Know Your Customer
Posted by Larry Doyle on January 31, 2009 2:58 PM |
This piece is strictly a walk down memory lane and reflects on Wall Street interaction with overseas clients. A little something light for a weekend break. Enjoy!!
As a trader, salesman, and then sales manager, the most critically important factor in growing a business, and ultimately a franchise, was the development of deep, meaningful, and longstanding relationships. While I would try to be very customer friendly in all my roles, ultimately human nature dictates you will not get along with everybody. Simple business logic, along with strict rules of compliance, highlight the necessity to “know your customer.”
While the bulk of our mortgage business in the early to mid 1980s was located here in the United States, in the late 1980s Japanese investors became very active in our sector. This development presented some real challenges including:
1. time differential
2. type and level of engagement
3. impact of cultural differences
Allow me to expound. Given the twelve-hour time difference between New York and Tokyo, as traders we would have our Japanese sales representatives call us at home from 10PM to 4AM. If my memory serves me correctly, most of the calls came after midnight. I am a very sound sleeper, so it was indeed a challenge to orient myself and then ask our rep what the government market was doing so I could price my bid or offering on mortgage securities accordingly. More often than not, the transaction would not occur on the first call but took a few calls over the course of a half hour or so. If we executed the trade, then I would need to hedge myself by executing an offsetting trade in the government market, try to get back to sleep, and unwind the trade in the morning when I got to the office. After a month or so of this pattern, my wife wondered how long this was going to continue. From a business standpoint, I wanted to get woken every night. From the standpoint of marital bliss, hopefully not so much. As fate would have it, the business went in spurts.
As business with our Japanese clientele increased, it became very obvious that when one client entered into a transaction, a herd mentality developed and many clients would look to do the same trade. Certain bonds would get very expensive or very cheap as a result.
In the early to mid 1990s, the market got very volatile. As rates moved in large directions, both up and down, a lot of trading occurred and the business with the Japanese clients got very interesting. In executing trades, the Japanese would request and then mandate that the trade levels be adjusted to off market prices. I distinctly recall questioning management if we could do that. What about our accounting rules and the tax impact? We were then directed to execute the trade with a London counterparty at market and that entity would in turn execute with the Japanese client off market. I inquired what motivated the Japanese clients to do that? I was informed that they did not want to take a loss. Wow!! What a way to run a business.
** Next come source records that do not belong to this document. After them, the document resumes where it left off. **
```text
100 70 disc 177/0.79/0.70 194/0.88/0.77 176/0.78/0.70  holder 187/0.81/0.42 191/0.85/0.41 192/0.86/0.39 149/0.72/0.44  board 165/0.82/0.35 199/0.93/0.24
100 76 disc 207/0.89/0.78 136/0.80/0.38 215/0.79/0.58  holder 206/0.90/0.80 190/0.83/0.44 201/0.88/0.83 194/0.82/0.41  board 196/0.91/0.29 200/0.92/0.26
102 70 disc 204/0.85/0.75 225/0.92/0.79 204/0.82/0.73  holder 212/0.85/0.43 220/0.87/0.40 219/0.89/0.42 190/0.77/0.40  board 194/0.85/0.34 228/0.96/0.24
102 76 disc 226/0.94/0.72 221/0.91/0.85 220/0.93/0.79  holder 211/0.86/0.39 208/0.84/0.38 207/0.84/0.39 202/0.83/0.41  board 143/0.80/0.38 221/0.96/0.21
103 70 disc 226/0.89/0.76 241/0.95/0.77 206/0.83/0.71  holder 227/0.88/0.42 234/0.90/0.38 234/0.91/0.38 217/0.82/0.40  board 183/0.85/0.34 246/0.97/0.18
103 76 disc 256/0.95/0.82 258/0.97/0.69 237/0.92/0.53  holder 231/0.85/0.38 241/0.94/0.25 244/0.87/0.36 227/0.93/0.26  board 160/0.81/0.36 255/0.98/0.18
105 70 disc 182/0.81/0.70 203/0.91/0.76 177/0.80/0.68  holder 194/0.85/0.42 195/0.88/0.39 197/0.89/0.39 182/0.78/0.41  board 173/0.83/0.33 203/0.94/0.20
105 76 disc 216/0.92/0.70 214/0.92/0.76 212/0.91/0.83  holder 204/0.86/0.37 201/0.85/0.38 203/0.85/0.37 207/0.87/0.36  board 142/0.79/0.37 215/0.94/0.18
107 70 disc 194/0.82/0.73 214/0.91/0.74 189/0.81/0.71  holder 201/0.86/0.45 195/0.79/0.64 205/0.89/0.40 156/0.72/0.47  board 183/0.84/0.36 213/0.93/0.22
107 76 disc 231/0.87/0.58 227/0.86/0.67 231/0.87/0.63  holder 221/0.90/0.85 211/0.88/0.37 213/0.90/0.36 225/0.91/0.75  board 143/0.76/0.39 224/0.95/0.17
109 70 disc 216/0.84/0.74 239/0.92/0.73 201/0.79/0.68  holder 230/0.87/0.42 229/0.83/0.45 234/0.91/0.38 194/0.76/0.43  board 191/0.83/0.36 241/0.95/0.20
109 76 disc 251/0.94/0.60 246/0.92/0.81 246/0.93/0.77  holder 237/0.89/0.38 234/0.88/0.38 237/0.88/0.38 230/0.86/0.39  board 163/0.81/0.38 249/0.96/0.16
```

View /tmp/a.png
Two other experiences with Japanese clients stand out in my mind that I would like to share with you. In one situation with a newer client, they did not perform in delivering securities that we purchased. I informed the representative of the need to perform so we could in turn deliver them to another entity. Speed was of the essence so we could minimize the expense involved with the “fail to deliver.” Despite my beseeching, a few days went by and the incurred loss increased to more than a small amount of money. At that point, our senior representative in Tokyo called me at home and informed me that I needed to get on a conference call with the client and apologize for this issue. I responded that he must be kidding and reviewed the series of events. He informed me that the major issue was not the client’s “fail to deliver” but my degree of “honor” in doing business with them and that I needed to apologize to them. I scratched my head and asked him to explain that to me again. I informed him of the specifics once again, after which he then educated me on the finer points of Asian culture and being honorable. I did not ask him, but I was thinking what kind of honor was involved in doing “off market” trades.
The second situation is both memorable and humorous. On one Thursday evening (actually Friday morning), I received a call from our Japanese representative asking me for a quote on a particular swap. After giving him the level, I went back to bed. He called back, not too surprisingly, a half hour later. This went on for another couple of hours. Somewhat bleary eyed at that point, I inquired why he was actually calling me instead of the trader who had the primary responsibility for that sector. The representative said, “John’s wife told me to call you because John’s loaded.” I chuckled at that. When I discovered the size of the trade, I realized this would be the single largest transaction that I would price in the course of my career and here I was doing it at 3:30AM from my kitchen table. When the trade was done, my adrenaline rushed like never before. I showered, shaved, and was on a train to the city within 30 minutes. I was at my desk at 5:15AM, knowing we were going to have a very good day. “John” rolled in at 8:30AM. Prior to informing him of the trade, I asked what he thought of the price level between those securities. He asked, “why?” I informed him of the multi-billion dollar trade. He sobered up pretty quickly. In the spirit of friendship, I shared a piece of the trade with him but he realized that for him those Thursday night drinks were VERY expensive.
In summary, the lessons I learned throughout my engagement with Japanese clients were the differences in culture and the need to adapt accordingly. Obviously, for anybody involved in trade of any kind, whether international or domestic, the necessity to “know your customer” is of paramount importance.